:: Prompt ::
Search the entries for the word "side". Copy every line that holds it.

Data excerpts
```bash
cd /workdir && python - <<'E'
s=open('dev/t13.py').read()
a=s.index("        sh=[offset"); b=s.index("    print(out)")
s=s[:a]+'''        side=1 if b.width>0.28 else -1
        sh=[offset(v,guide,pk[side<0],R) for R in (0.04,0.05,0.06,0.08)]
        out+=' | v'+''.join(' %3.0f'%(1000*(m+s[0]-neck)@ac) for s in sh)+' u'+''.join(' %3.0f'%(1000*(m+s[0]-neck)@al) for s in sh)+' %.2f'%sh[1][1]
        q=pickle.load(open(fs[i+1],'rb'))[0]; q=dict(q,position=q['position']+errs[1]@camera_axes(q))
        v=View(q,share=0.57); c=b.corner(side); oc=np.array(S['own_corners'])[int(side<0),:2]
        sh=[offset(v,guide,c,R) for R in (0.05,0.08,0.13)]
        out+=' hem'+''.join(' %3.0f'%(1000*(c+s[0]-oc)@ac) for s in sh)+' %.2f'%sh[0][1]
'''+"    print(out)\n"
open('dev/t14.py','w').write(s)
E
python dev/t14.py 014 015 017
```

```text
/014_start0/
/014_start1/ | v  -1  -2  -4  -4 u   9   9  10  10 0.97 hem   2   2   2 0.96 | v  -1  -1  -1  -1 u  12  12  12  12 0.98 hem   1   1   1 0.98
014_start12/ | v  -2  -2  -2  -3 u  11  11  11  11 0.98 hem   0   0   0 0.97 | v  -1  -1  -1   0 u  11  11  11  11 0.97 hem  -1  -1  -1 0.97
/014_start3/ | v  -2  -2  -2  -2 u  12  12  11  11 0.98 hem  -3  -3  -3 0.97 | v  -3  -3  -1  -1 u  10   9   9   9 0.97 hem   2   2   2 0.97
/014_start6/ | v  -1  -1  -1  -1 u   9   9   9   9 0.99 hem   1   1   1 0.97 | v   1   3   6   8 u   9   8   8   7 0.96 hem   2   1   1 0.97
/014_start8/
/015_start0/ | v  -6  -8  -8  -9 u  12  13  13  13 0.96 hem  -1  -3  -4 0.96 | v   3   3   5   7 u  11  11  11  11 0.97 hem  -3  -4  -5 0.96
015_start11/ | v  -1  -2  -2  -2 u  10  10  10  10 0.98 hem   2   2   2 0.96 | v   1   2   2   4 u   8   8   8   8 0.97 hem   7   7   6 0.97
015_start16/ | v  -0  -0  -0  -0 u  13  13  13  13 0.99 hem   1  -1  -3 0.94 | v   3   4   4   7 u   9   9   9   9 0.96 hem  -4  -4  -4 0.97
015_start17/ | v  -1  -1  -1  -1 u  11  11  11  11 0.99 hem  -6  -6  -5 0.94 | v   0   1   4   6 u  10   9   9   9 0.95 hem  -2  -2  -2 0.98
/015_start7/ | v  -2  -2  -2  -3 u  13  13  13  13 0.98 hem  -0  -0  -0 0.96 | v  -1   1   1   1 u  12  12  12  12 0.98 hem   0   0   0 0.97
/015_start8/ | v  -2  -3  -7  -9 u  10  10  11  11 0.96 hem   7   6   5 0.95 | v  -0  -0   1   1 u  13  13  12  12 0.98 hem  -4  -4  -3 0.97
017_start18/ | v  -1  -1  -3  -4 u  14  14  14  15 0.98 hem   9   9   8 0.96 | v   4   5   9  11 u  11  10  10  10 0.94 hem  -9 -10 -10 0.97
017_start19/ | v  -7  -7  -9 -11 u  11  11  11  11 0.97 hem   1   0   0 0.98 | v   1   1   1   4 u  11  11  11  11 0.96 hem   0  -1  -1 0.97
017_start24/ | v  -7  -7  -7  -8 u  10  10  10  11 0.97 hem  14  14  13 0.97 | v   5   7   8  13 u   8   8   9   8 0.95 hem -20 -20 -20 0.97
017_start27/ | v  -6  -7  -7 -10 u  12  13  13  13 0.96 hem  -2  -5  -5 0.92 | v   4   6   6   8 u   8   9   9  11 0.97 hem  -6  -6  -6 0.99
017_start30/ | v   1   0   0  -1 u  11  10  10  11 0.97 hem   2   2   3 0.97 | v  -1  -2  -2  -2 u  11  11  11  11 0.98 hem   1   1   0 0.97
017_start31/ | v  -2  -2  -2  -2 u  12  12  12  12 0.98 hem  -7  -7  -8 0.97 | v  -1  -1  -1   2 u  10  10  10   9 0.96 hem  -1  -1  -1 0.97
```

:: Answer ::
s=s[:a]+'''        side=1 if b.width>0.28 else -1
        sh=[offset(v,guide,pk[side<0],R) for R in (0.04,0.05,0.06,0.08)]
        v=View(q,share=0.57); c=b.corner(side); oc=np.array(S['own_corners'])[int(side<0),:2]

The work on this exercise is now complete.